13 pages, 3110 KiB  
Article
Computational Models of Dynamic Load Sources for Modeling of Construction Structures Operation Used in Monitoring of Technical Condition of Buildings and Structures
by Zhanna Gennadievna Mogilyuk, Alexander Alexandrovich Tereshin and German Valerievich Alekseev
Buildings 2024, 14(10), 3193; https://doi.org/10.3390/buildings14103193 - 7 Oct 2024
Viewed by 469
Abstract
This research aims to develop principles for assessing the impact of mega-cyclic vibrodynamic loads on the reliability of construction structures. The relevance of the reasons for the development and improvement of algorithms for numerical modeling of multicycle dynamic loads on building structures is [...] Read more.

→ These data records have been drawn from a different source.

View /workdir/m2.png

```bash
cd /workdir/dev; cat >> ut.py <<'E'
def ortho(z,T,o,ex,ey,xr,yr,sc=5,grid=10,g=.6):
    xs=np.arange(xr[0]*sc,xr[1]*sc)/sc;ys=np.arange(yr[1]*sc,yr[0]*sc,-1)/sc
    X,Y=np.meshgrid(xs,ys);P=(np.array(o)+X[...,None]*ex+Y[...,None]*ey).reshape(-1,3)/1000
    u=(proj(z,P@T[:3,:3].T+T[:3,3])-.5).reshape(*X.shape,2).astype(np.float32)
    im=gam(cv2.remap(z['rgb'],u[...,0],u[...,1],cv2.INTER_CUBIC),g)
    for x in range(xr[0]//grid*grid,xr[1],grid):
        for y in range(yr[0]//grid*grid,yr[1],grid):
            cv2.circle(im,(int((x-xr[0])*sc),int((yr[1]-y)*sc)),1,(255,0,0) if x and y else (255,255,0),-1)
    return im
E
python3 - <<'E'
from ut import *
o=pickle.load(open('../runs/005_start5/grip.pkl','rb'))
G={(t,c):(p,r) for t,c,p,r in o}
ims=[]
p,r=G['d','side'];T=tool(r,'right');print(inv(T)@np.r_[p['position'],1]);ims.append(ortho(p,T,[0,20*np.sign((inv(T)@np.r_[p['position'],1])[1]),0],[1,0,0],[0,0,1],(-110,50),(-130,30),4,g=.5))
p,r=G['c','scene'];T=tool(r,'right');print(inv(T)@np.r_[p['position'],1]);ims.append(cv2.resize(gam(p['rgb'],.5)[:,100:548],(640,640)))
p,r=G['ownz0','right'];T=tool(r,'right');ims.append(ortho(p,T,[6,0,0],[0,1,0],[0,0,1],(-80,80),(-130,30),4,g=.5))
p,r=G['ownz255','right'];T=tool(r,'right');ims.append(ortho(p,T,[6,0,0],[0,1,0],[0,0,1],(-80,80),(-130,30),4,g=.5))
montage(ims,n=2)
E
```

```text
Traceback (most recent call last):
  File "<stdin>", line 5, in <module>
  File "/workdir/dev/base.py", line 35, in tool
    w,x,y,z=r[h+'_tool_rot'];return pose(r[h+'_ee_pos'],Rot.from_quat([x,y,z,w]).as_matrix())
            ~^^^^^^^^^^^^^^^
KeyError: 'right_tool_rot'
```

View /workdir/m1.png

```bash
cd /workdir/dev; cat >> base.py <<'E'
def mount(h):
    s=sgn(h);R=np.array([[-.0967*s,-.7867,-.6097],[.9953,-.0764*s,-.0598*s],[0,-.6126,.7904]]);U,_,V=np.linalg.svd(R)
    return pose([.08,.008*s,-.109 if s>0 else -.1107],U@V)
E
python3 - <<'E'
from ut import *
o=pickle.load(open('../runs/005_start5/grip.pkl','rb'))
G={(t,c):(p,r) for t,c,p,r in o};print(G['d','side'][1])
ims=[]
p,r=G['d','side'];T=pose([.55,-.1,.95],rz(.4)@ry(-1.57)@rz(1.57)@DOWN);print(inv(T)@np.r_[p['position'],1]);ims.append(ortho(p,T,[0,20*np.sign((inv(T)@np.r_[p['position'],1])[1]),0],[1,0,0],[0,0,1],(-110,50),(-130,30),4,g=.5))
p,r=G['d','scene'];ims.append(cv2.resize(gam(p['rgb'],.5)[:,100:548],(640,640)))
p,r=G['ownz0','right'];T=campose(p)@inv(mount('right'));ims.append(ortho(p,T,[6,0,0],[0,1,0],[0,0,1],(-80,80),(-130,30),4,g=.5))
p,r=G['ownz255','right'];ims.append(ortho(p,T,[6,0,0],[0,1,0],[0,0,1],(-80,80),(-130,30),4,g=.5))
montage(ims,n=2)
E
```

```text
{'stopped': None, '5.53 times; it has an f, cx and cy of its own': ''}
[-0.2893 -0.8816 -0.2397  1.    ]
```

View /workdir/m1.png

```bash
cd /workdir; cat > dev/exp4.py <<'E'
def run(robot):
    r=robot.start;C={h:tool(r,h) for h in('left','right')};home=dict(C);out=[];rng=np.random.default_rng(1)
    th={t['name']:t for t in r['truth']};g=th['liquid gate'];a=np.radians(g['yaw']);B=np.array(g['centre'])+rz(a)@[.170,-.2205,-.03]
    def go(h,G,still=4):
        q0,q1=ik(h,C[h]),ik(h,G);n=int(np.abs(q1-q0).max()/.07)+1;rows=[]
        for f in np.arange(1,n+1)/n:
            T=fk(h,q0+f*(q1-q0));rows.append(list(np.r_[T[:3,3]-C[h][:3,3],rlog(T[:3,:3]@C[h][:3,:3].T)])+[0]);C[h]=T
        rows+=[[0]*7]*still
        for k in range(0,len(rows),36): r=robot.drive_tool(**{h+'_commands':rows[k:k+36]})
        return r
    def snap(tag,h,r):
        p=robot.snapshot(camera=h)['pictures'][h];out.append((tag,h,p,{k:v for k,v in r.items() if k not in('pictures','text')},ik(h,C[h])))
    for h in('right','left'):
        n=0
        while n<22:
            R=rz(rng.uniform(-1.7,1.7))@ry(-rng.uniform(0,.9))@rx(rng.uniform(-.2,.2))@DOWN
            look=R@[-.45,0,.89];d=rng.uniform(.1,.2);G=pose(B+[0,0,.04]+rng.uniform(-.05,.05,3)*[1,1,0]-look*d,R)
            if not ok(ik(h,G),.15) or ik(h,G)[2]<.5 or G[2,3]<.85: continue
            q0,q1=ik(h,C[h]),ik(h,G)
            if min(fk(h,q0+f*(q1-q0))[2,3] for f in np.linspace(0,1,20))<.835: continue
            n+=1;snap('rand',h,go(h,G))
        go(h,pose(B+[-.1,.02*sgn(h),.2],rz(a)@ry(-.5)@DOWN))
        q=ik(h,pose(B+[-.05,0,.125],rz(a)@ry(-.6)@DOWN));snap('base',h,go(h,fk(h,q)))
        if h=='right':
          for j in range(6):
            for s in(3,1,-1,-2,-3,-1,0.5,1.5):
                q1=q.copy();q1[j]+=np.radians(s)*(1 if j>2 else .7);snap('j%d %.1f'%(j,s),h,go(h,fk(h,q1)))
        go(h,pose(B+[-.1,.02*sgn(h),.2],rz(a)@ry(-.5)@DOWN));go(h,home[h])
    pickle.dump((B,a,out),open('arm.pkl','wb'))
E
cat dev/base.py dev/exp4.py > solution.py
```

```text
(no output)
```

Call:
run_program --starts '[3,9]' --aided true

This research aims to develop principles for assessing the impact of mega-cyclic vibrodynamic loads on the reliability of construction structures. The relevance of the reasons for the development and improvement of algorithms for numerical modeling of multicycle dynamic loads on building structures is due to the steadily increasing intensity of such loads on buildings and structures in megacities, as well as the acute practical problem of significant differences in the dynamic characteristics of buildings and structures obtained as a result of mathematical modeling and determined by experimental methods. The article presents research materials on computational equivalent models of dynamic load sources for numerical modeling of the behavior of construction structures under their influence, using the method of vibroacoustic analogies. The article examines models of sources of dynamic impact on construction sites. Algorithms and final formulas for computational modeling of the simplest sources of dynamic load are developed using the method of vibroacoustic analogies. The dynamic properties of the simplest dynamic load sources were analyzed. A significant difference between the computational models of real and ideal dynamic load sources. The article presents research and development results intended for calculating the distribution of dynamic loads on elements of construction structures in industrial and civil engineering projects located in areas with high levels of transport vibrodynamic impacts. An important property of the proposed computational equivalent models of sources of dynamic impact on building structures is the possibility of computational verification of critical elements, points, or nodes of load-bearing structures of buildings and structures under dynamic overloads. The position of these critical elements, points, and nodes of load-bearing structures under dynamic loads can differ significantly from their position determined using static and quasistatic computational modeling methods. Full article
(This article belongs to the Special Issue Safety and Optimization of Building Structures—2nd Edition)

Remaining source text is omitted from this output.